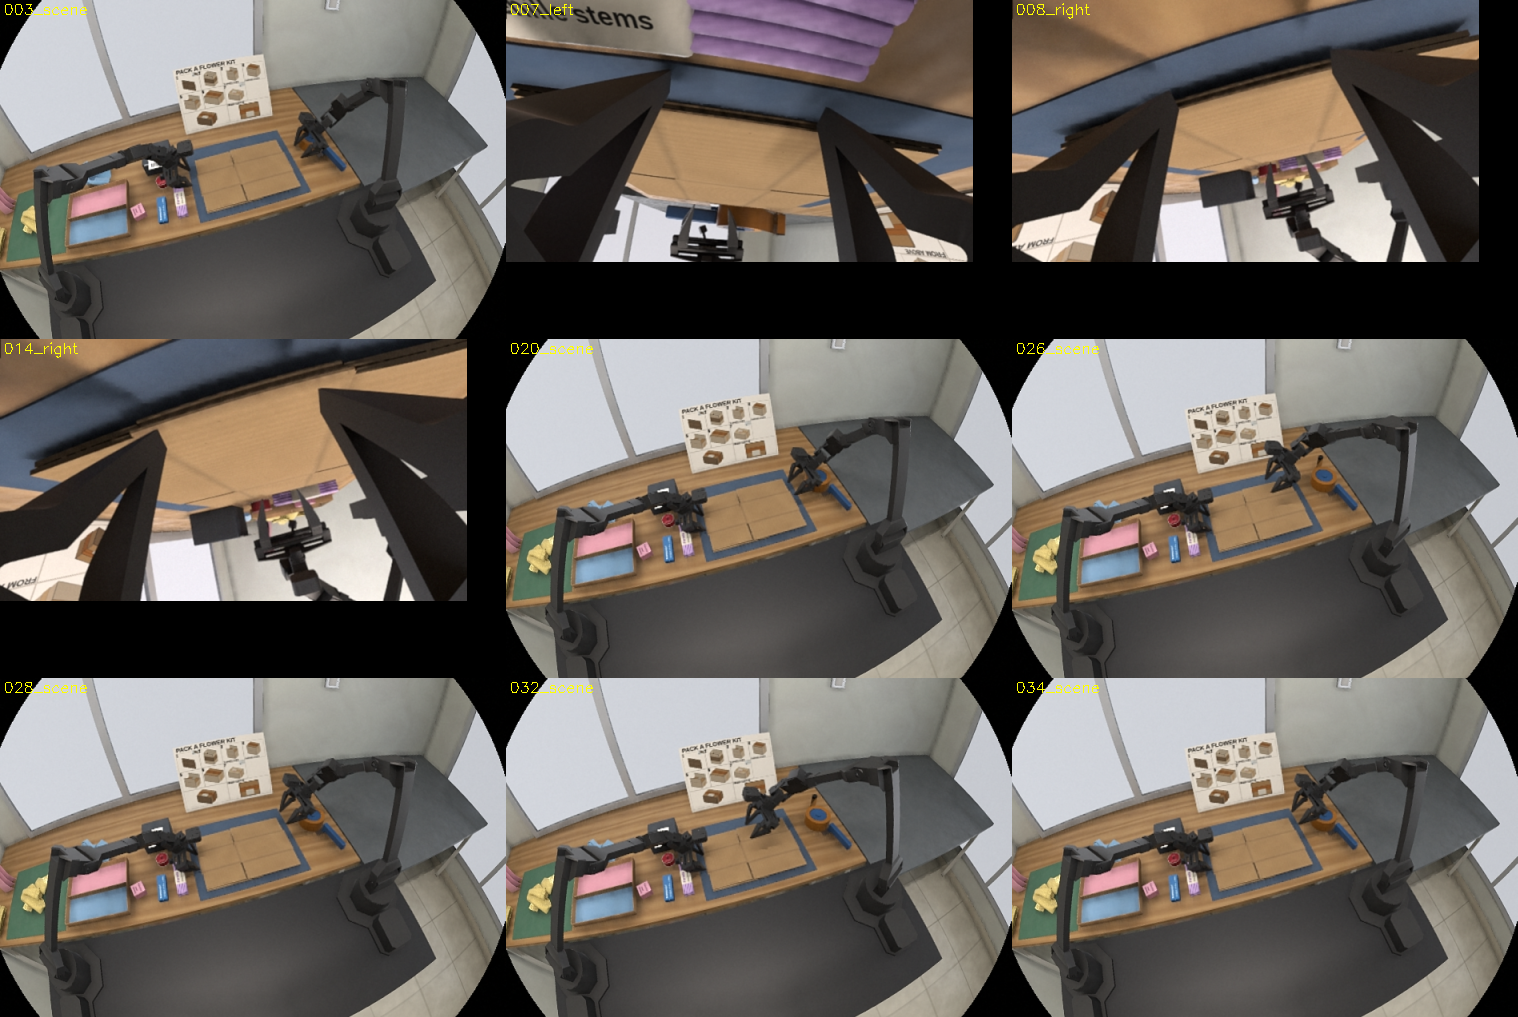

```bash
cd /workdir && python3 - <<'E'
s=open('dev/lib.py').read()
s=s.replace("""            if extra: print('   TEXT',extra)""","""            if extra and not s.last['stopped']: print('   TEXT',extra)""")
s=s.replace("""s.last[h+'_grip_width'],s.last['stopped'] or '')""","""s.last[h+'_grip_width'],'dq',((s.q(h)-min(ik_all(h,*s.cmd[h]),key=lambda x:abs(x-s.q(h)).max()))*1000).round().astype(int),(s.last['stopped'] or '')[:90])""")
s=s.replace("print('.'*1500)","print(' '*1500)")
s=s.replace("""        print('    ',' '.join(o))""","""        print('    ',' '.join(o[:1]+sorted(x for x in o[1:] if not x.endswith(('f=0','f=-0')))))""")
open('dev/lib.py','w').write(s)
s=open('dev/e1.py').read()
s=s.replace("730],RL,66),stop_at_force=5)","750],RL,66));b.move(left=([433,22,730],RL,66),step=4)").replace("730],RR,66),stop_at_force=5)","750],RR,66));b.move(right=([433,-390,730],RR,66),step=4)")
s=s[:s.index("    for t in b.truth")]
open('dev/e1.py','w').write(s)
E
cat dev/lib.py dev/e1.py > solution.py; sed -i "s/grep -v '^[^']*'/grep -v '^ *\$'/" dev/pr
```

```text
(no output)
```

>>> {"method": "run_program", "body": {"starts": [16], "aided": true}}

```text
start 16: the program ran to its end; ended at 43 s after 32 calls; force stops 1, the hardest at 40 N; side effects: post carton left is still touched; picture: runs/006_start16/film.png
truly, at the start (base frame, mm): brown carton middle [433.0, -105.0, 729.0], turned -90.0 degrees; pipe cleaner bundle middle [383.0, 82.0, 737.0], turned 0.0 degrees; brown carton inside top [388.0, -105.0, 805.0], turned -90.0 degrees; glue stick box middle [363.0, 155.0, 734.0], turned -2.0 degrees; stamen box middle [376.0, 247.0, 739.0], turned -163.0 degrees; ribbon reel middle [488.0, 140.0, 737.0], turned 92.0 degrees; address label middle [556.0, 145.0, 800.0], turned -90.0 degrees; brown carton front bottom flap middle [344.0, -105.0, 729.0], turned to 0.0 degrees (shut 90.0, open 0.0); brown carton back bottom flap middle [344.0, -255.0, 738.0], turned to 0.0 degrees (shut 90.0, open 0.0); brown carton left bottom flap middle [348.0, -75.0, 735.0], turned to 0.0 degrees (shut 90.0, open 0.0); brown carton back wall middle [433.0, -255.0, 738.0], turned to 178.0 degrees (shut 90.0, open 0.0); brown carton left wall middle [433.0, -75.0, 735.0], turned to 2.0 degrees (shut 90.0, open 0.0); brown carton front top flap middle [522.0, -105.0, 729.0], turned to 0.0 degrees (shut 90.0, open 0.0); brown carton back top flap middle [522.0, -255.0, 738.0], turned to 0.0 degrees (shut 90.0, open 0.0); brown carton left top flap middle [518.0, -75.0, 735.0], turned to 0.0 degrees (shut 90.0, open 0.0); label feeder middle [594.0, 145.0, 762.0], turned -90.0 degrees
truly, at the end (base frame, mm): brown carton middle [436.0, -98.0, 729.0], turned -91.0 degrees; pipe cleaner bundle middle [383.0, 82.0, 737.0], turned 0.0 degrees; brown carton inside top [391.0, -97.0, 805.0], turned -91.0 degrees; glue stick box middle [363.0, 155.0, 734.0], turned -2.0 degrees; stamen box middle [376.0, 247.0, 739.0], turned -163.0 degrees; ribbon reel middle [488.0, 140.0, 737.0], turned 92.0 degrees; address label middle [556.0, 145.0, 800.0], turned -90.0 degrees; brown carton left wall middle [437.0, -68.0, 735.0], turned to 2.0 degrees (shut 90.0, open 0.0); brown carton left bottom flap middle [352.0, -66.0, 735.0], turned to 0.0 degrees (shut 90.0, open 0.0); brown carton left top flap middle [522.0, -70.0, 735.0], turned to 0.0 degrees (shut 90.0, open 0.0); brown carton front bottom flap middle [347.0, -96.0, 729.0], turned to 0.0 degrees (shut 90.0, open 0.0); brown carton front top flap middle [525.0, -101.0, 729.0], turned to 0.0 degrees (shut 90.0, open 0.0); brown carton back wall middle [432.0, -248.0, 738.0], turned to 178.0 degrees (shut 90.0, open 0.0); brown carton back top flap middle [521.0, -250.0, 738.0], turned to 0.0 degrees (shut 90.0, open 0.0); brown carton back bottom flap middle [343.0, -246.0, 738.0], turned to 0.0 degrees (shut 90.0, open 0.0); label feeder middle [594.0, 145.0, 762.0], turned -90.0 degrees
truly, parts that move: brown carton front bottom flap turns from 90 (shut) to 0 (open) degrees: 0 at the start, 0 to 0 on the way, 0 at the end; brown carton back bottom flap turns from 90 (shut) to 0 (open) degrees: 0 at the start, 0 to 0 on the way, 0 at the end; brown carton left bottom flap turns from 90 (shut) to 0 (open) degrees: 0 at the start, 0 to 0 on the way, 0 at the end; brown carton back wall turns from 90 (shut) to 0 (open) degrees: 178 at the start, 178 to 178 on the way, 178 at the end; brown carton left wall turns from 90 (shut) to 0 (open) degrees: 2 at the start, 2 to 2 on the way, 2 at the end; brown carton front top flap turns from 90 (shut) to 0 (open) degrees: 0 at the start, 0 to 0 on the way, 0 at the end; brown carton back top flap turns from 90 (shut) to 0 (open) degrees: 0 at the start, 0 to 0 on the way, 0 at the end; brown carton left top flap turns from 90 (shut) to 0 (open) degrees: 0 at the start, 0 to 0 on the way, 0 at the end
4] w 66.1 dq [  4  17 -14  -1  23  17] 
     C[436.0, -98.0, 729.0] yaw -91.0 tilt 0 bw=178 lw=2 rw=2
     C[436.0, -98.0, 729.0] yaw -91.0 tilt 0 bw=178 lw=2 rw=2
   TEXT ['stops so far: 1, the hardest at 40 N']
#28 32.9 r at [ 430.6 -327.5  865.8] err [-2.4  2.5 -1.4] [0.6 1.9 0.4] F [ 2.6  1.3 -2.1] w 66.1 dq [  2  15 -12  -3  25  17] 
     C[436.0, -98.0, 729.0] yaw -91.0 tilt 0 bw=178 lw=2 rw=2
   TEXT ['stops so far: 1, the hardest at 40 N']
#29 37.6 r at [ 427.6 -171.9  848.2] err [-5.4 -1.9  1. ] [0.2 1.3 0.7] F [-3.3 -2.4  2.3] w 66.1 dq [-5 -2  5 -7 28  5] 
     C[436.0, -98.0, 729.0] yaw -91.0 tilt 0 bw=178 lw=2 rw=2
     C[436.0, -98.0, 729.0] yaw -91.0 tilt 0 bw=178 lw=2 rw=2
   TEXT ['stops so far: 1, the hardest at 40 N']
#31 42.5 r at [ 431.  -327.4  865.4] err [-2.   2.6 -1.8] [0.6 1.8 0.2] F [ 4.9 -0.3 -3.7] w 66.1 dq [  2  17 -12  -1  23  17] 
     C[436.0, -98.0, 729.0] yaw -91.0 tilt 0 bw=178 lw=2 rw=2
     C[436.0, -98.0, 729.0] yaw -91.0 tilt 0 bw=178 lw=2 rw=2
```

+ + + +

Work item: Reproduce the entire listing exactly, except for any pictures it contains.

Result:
```bash
cd /workdir && python3 - <<'E'
s=open('dev/lib.py').read()
s=s.replace("""            if extra: print('   TEXT',extra)""","""            if extra and not s.last['stopped']: print('   TEXT',extra)""")
s=s.replace("""s.last[h+'_grip_width'],s.last['stopped'] or '')""","""s.last[h+'_grip_width'],'dq',((s.q(h)-min(ik_all(h,*s.cmd[h]),key=lambda x:abs(x-s.q(h)).max()))*1000).round().astype(int),(s.last['stopped'] or '')[:90])""")
s=s.replace("print('.'*1500)","print(' '*1500)")
s=s.replace("""        print('    ',' '.join(o))""","""        print('    ',' '.join(o[:1]+sorted(x for x in o[1:] if not x.endswith(('f=0','f=-0')))))""")
open('dev/lib.py','w').write(s)
s=open('dev/e1.py').read()
s=s.replace("730],RL,66),stop_at_force=5)","750],RL,66));b.move(left=([433,22,730],RL,66),step=4)").replace("730],RR,66),stop_at_force=5)","750],RR,66));b.move(right=([433,-390,730],RR,66),step=4)")
s=s[:s.index("    for t in b.truth")]
open('dev/e1.py','w').write(s)
E
cat dev/lib.py dev/e1.py > solution.py; sed -i "s/grep -v '^[^']*'/grep -v '^ *\$'/" dev/pr
```

```text
(no output)
```

>>> {"method": "run_program", "body": {"starts": [16], "aided": true}}

```text
start 16: the program ran to its end; ended at 43 s after 32 calls; force stops 1, the hardest at 40 N; side effects: post carton left is still touched; picture: runs/006_start16/film.png
truly, at the start (base frame, mm): brown carton middle [433.0, -105.0, 729.0], turned -90.0 degrees; pipe cleaner bundle middle [383.0, 82.0, 737.0], turned 0.0 degrees; brown carton inside top [388.0, -105.0, 805.0], turned -90.0 degrees; glue stick box middle [363.0, 155.0, 734.0], turned -2.0 degrees; stamen box middle [376.0, 247.0, 739.0], turned -163.0 degrees; ribbon reel middle [488.0, 140.0, 737.0], turned 92.0 degrees; address label middle [556.0, 145.0, 800.0], turned -90.0 degrees; brown carton front bottom flap middle [344.0, -105.0, 729.0], turned to 0.0 degrees (shut 90.0, open 0.0); brown carton back bottom flap middle [344.0, -255.0, 738.0], turned to 0.0 degrees (shut 90.0, open 0.0); brown carton left bottom flap middle [348.0, -75.0, 735.0], turned to 0.0 degrees (shut 90.0, open 0.0); brown carton back wall middle [433.0, -255.0, 738.0], turned to 178.0 degrees (shut 90.0, open 0.0); brown carton left wall middle [433.0, -75.0, 735.0], turned to 2.0 degrees (shut 90.0, open 0.0); brown carton front top flap middle [522.0, -105.0, 729.0], turned to 0.0 degrees (shut 90.0, open 0.0); brown carton back top flap middle [522.0, -255.0, 738.0], turned to 0.0 degrees (shut 90.0, open 0.0); brown carton left top flap middle [518.0, -75.0, 735.0], turned to 0.0 degrees (shut 90.0, open 0.0); label feeder middle [594.0, 145.0, 762.0], turned -90.0 degrees
truly, at the end (base frame, mm): brown carton middle [436.0, -98.0, 729.0], turned -91.0 degrees; pipe cleaner bundle middle [383.0, 82.0, 737.0], turned 0.0 degrees; brown carton inside top [391.0, -97.0, 805.0], turned -91.0 degrees; glue stick box middle [363.0, 155.0, 734.0], turned -2.0 degrees; stamen box middle [376.0, 247.0, 739.0], turned -163.0 degrees; ribbon reel middle [488.0, 140.0, 737.0], turned 92.0 degrees; address label middle [556.0, 145.0, 800.0], turned -90.0 degrees; brown carton left wall middle [437.0, -68.0, 735.0], turned to 2.0 degrees (shut 90.0, open 0.0); brown carton left bottom flap middle [352.0, -66.0, 735.0], turned to 0.0 degrees (shut 90.0, open 0.0); brown carton left top flap middle [522.0, -70.0, 735.0], turned to 0.0 degrees (shut 90.0, open 0.0); brown carton front bottom flap middle [347.0, -96.0, 729.0], turned to 0.0 degrees (shut 90.0, open 0.0); brown carton front top flap middle [525.0, -101.0, 729.0], turned to 0.0 degrees (shut 90.0, open 0.0); brown carton back wall middle [432.0, -248.0, 738.0], turned to 178.0 degrees (shut 90.0, open 0.0); brown carton back top flap middle [521.0, -250.0, 738.0], turned to 0.0 degrees (shut 90.0, open 0.0); brown carton back bottom flap middle [343.0, -246.0, 738.0], turned to 0.0 degrees (shut 90.0, open 0.0); label feeder middle [594.0, 145.0, 762.0], turned -90.0 degrees
truly, parts that move: brown carton front bottom flap turns from 90 (shut) to 0 (open) degrees: 0 at the start, 0 to 0 on the way, 0 at the end; brown carton back bottom flap turns from 90 (shut) to 0 (open) degrees: 0 at the start, 0 to 0 on the way, 0 at the end; brown carton left bottom flap turns from 90 (shut) to 0 (open) degrees: 0 at the start, 0 to 0 on the way, 0 at the end; brown carton back wall turns from 90 (shut) to 0 (open) degrees: 178 at the start, 178 to 178 on the way, 178 at the end; brown carton left wall turns from 90 (shut) to 0 (open) degrees: 2 at the start, 2 to 2 on the way, 2 at the end; brown carton front top flap turns from 90 (shut) to 0 (open) degrees: 0 at the start, 0 to 0 on the way, 0 at the end; brown carton back top flap turns from 90 (shut) to 0 (open) degrees: 0 at the start, 0 to 0 on the way, 0 at the end; brown carton left top flap turns from 90 (shut) to 0 (open) degrees: 0 at the start, 0 to 0 on the way, 0 at the end
4] w 66.1 dq [  4  17 -14  -1  23  17] 
     C[436.0, -98.0, 729.0] yaw -91.0 tilt 0 bw=178 lw=2 rw=2
     C[436.0, -98.0, 729.0] yaw -91.0 tilt 0 bw=178 lw=2 rw=2
   TEXT ['stops so far: 1, the hardest at 40 N']
#28 32.9 r at [ 430.6 -327.5  865.8] err [-2.4  2.5 -1.4] [0.6 1.9 0.4] F [ 2.6  1.3 -2.1] w 66.1 dq [  2  15 -12  -3  25  17] 
     C[436.0, -98.0, 729.0] yaw -91.0 tilt 0 bw=178 lw=2 rw=2
   TEXT ['stops so far: 1, the hardest at 40 N']
#29 37.6 r at [ 427.6 -171.9  848.2] err [-5.4 -1.9  1. ] [0.2 1.3 0.7] F [-3.3 -2.4  2.3] w 66.1 dq [-5 -2  5 -7 28  5] 
     C[436.0, -98.0, 729.0] yaw -91.0 tilt 0 bw=178 lw=2 rw=2
     C[436.0, -98.0, 729.0] yaw -91.0 tilt 0 bw=178 lw=2 rw=2
   TEXT ['stops so far: 1, the hardest at 40 N']
#31 42.5 r at [ 431.  -327.4  865.4] err [-2.   2.6 -1.8] [0.6 1.8 0.2] F [ 4.9 -0.3 -3.7] w 66.1 dq [  2  17 -12  -1  23  17] 
     C[436.0, -98.0, 729.0] yaw -91.0 tilt 0 bw=178 lw=2 rw=2
     C[436.0, -98.0, 729.0] yaw -91.0 tilt 0 bw=178 lw=2 rw=2
```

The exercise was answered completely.